On Wednesday, March 18, Israeli forces struck Iran’s South Pars gas complex, hitting onshore refinery units and storage tanks in Asaluyeh and offshore installations tied to the field. Iran responded rapidly with missile and drone attacks on sites in Saudi Arabia, the United Arab Emirates and Qatar’s Ras Laffan Industrial City — the world’s largest liquefied natural gas (LNG) export hub. QatarEnergy said Ras Laffan sustained “extensive damage.”
These were the first direct strikes on fossil fuel production and processing facilities since the conflict began on February 28. Until now, US and Israeli actions had largely avoided hitting energy infrastructure to limit the risk of reciprocal attacks on production sites.
US reaction and threats
President Donald Trump said on Truth Social that he “knew nothing about this particular attack,” while insisting Israel would not hit the gas field again unprovoked. He also warned that if Iran attacked Qatar again, the United States would respond with overwhelming force against the South Pars field.
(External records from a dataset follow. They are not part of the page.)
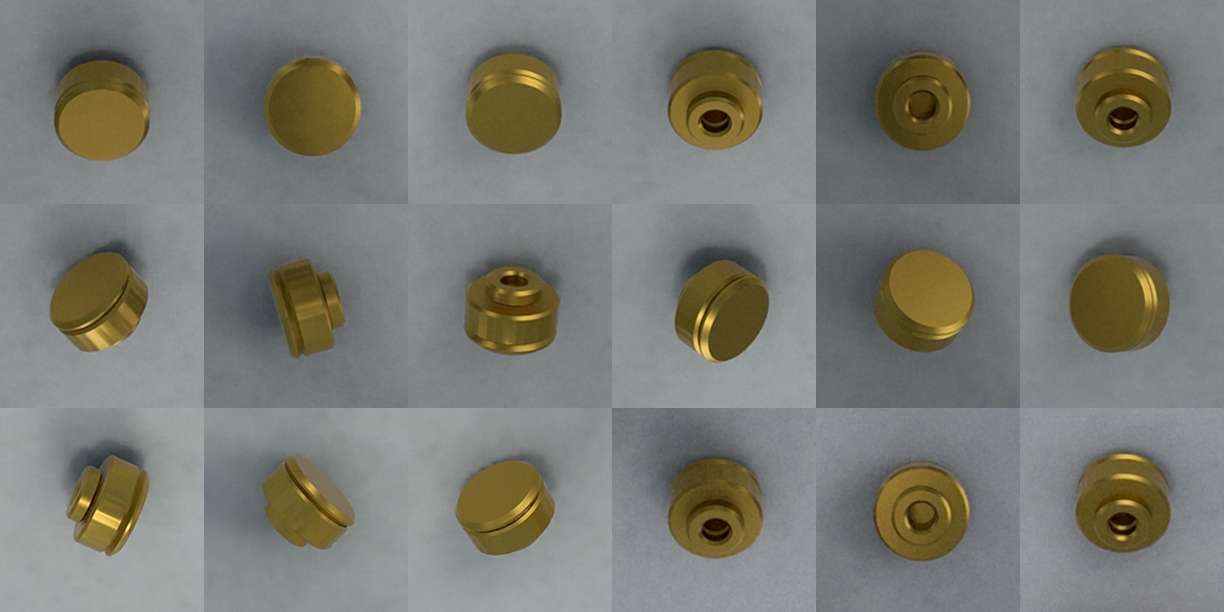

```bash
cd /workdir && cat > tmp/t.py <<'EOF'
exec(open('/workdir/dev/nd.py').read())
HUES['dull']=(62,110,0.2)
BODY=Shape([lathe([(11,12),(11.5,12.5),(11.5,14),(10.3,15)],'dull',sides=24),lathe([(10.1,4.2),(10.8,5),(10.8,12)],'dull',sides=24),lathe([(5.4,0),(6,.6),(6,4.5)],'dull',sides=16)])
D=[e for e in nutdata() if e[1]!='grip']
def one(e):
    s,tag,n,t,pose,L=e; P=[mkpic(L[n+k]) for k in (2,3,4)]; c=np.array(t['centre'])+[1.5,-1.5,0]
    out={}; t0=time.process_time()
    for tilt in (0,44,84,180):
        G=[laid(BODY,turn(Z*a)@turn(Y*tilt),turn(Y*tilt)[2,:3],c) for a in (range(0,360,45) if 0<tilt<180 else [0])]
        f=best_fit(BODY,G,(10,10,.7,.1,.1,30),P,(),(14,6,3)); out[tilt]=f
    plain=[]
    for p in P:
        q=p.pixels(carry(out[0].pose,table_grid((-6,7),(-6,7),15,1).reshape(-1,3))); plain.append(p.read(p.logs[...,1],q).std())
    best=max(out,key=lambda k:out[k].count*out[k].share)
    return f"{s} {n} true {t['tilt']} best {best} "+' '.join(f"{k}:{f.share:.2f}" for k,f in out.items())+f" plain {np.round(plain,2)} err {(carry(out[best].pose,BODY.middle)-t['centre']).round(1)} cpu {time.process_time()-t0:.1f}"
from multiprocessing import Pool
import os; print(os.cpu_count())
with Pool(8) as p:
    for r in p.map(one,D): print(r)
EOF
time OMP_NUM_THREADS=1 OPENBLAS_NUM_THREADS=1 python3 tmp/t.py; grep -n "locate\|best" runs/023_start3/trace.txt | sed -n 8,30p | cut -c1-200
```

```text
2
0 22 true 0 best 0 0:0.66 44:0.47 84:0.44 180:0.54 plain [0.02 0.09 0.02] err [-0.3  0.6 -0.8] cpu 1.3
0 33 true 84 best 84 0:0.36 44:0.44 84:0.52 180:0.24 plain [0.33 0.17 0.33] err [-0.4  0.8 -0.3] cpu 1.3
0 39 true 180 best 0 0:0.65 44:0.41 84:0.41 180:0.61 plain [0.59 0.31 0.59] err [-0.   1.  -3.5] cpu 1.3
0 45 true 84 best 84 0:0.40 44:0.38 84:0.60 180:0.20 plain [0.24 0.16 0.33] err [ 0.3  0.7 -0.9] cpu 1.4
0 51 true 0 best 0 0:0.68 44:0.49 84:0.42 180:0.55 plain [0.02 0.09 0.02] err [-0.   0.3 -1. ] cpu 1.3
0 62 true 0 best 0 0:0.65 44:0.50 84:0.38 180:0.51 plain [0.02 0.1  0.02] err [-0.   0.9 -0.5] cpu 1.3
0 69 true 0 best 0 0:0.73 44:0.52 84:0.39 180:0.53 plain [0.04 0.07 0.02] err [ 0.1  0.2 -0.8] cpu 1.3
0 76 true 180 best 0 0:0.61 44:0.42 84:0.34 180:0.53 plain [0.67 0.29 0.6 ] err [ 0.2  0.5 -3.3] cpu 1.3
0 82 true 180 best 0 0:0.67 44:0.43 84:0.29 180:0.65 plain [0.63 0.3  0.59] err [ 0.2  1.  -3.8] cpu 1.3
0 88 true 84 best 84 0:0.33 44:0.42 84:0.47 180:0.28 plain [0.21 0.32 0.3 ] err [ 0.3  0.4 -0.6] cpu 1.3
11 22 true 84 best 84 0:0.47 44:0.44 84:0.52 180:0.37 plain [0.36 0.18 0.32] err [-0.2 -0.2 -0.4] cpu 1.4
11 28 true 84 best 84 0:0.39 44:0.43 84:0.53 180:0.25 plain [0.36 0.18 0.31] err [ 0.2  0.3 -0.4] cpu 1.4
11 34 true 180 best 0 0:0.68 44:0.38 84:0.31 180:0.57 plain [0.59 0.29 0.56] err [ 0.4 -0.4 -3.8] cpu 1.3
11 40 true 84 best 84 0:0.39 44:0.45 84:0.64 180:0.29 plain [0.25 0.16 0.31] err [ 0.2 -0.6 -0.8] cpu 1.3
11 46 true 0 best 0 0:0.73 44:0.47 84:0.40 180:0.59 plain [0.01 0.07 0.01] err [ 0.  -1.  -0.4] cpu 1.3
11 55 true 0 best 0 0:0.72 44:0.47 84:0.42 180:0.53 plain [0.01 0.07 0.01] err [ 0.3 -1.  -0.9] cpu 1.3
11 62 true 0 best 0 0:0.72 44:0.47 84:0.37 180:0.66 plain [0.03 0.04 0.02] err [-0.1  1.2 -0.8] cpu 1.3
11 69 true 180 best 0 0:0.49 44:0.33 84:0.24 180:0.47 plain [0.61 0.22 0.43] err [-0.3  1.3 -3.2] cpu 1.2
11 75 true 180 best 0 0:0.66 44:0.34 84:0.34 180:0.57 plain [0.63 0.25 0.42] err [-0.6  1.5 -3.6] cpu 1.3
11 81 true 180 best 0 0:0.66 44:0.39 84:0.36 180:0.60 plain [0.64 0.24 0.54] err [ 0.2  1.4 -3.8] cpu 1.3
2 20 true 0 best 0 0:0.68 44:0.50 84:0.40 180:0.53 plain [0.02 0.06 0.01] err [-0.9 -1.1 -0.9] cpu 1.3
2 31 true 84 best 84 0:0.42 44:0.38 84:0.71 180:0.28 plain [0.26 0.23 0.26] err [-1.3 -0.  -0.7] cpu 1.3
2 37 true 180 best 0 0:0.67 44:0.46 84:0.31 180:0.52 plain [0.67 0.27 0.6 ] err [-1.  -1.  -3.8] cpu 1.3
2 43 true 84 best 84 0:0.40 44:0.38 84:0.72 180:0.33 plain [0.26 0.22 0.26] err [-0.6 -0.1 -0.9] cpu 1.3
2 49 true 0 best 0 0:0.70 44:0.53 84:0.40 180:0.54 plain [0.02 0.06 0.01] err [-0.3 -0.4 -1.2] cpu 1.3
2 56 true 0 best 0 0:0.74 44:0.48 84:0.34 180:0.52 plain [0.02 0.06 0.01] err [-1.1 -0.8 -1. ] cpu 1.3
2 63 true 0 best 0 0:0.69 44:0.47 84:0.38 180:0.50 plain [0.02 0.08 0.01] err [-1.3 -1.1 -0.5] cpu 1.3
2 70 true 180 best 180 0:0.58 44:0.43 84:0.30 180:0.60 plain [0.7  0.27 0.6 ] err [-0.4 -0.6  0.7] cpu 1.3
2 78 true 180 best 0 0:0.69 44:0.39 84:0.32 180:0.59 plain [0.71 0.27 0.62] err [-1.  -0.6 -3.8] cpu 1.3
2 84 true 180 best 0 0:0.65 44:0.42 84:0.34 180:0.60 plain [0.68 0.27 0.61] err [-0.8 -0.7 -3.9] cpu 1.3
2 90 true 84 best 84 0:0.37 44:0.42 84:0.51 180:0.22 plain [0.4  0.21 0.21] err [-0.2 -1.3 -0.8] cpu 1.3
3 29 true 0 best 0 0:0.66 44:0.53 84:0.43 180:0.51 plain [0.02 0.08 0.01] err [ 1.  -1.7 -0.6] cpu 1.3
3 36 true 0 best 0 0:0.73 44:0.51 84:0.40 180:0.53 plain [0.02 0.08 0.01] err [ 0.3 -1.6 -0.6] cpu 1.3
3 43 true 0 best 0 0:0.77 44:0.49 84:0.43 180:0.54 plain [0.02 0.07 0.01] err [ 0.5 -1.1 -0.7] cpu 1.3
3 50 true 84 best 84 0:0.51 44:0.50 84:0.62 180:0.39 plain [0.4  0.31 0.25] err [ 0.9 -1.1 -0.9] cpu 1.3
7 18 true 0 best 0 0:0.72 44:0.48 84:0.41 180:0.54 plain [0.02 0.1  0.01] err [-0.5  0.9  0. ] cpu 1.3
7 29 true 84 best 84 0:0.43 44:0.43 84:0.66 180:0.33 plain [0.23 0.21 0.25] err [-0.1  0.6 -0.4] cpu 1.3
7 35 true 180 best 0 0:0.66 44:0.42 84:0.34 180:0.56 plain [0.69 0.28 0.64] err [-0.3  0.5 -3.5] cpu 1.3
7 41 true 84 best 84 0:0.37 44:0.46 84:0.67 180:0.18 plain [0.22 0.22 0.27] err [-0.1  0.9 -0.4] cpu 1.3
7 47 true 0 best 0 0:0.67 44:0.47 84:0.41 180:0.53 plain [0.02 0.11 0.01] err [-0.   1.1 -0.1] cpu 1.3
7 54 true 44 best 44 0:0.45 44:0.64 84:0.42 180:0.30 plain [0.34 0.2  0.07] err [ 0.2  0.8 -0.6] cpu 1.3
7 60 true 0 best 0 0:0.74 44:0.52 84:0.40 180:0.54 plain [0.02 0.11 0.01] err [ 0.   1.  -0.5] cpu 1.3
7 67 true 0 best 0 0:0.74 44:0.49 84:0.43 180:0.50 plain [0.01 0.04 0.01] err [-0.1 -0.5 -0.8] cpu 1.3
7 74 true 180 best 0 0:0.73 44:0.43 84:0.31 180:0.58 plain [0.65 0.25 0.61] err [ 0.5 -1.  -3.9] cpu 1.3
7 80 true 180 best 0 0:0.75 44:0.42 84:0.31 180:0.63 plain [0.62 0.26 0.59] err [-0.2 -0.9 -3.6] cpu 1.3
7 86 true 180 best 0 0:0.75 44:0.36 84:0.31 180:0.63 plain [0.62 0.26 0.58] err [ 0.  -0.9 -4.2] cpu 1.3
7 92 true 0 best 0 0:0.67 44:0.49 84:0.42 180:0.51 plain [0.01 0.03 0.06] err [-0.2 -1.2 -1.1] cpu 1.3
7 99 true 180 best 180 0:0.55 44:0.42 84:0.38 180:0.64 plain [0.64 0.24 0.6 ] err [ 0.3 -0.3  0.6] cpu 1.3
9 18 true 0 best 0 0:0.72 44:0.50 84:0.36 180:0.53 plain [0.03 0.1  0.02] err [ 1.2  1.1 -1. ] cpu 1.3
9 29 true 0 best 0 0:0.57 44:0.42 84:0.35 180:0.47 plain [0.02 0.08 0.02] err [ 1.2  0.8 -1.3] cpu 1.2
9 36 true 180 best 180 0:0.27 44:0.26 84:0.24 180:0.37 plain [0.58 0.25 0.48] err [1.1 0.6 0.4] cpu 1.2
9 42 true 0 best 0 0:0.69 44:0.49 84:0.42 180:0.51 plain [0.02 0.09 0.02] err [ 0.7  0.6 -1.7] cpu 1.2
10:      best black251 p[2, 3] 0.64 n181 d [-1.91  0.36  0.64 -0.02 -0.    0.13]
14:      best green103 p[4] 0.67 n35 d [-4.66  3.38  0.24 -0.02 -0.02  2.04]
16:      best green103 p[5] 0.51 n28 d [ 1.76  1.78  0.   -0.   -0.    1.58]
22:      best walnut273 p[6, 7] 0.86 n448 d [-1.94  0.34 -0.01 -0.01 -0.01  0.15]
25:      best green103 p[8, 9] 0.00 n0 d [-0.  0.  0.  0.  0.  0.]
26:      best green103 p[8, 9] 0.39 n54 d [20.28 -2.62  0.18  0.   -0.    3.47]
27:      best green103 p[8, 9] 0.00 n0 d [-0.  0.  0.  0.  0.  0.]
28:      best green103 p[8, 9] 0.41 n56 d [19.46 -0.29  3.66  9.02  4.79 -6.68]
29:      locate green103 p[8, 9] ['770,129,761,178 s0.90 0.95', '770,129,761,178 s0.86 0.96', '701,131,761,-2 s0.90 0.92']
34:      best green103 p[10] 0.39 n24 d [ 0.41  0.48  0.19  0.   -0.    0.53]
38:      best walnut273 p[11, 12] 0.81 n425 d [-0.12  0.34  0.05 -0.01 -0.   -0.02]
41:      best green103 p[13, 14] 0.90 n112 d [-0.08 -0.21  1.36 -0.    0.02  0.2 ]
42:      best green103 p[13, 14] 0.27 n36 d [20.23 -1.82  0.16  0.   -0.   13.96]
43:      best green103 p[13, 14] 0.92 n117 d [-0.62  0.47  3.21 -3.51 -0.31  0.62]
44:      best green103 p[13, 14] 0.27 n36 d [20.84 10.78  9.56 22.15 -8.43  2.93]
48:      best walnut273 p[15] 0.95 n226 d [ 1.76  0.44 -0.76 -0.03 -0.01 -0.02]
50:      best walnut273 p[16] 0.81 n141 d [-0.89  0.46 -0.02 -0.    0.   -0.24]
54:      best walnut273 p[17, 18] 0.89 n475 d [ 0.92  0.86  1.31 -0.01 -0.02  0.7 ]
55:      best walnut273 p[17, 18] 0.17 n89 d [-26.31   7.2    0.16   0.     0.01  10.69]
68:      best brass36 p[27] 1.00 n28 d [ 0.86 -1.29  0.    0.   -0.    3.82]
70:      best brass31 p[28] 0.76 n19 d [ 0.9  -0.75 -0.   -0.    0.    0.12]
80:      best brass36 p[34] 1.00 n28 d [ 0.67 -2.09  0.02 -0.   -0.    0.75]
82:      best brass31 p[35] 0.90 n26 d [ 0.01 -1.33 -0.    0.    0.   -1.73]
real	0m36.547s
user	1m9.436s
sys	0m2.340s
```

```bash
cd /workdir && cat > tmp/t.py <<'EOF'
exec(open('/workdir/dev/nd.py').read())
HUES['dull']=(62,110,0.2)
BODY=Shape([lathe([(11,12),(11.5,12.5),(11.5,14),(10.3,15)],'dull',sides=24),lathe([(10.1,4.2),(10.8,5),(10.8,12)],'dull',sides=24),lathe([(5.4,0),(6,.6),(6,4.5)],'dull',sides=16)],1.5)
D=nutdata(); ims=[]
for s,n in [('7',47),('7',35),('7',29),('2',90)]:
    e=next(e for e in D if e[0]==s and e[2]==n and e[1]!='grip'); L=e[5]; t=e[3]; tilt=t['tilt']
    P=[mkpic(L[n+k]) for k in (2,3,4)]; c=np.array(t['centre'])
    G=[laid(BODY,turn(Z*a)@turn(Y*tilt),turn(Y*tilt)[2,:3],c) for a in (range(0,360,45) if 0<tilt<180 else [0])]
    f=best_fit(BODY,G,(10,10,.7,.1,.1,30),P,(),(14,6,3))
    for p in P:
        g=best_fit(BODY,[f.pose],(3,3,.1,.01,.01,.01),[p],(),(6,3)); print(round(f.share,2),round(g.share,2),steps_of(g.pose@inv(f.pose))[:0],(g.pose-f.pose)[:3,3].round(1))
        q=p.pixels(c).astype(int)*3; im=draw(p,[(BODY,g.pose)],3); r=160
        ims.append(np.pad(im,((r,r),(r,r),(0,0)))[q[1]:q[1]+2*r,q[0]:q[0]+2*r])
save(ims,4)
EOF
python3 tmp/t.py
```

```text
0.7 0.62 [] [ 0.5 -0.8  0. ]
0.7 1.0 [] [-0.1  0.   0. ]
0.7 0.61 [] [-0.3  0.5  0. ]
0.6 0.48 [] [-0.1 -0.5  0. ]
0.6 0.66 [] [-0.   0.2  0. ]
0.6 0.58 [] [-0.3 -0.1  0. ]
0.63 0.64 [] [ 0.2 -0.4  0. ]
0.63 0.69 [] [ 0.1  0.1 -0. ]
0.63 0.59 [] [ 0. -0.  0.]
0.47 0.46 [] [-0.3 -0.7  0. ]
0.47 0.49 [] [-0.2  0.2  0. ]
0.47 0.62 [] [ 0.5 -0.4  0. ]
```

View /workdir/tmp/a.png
Market and strategic impact
The strikes sharply escalated regional tensions and immediately unsettled global energy markets, sending oil and natural gas prices higher on fears that critical infrastructure had been targeted.
Shared reservoir, outsized significance
South Pars sits on a single, massive transboundary gas reservoir shared with Qatar’s North Dome (Qatar North) field. Together the two halves form the world’s largest gas field, holding roughly a third of known global gas reserves.
For Iran, damage to South Pars is first and foremost a domestic emergency. International sanctions have curtailed Iran’s export capacity, so most gas produced at South Pars is used internally, with the remainder exported to neighbors such as Iraq and Turkey. South Pars accounts for about 70% of Iran’s gas production and is key to energy supply and the national economy. A prolonged outage could cut output, aggravate local shortages and deepen rationing and blackouts, even though Iran sits atop some of the world’s largest proven gas and oil reserves.
For Qatar and world markets, the consequences are broader. Qatar’s Ras Laffan complex — a nearly 300-square-kilometer industrial zone run by state-owned QatarEnergy with partners including ExxonMobil, TotalEnergies and Shell — is the cornerstone of the country’s LNG export capacity. Ras Laffan handles a large share of global LNG flows; damage or lengthy shutdowns there would reduce worldwide gas supplies and also disrupt helium production, a valuable byproduct used in semiconductors and other industries.
Wider disruption risks
Regional shipping has already been strained by an effective blockade of the Strait of Hormuz, limiting tanker movement out of the Persian Gulf. But attacks on upstream and processing facilities pose a different and potentially longer-lasting threat: repairs to damaged plants and offshore platforms can be technically complex and slow. Analysts say restoration could take months or even years depending on the scale of the damage, extending supply disruptions and keeping markets on edge.
Observers noted the significance of these strikes as the first direct hits on upstream facilities in the conflict. That shifts market concern from when shipping lanes might reopen to how long production itself will take to recover. The immediate market reaction — rising oil and gas prices — reflected those anxieties, and commentators pointed out the irony that attacks on energy infrastructure run counter to previous efforts by some parts of the US administration to ease upward pressure on prices.
The unfolding damage to South Pars and Ras Laffan adds a dangerous material dimension to a conflict that until recently was marked mainly by strikes on military and proxy targets. How long repairs take and whether attacks continue will help determine whether the incident is a temporary shock or the start of deeper, longer-term disruptions to global energy supplies.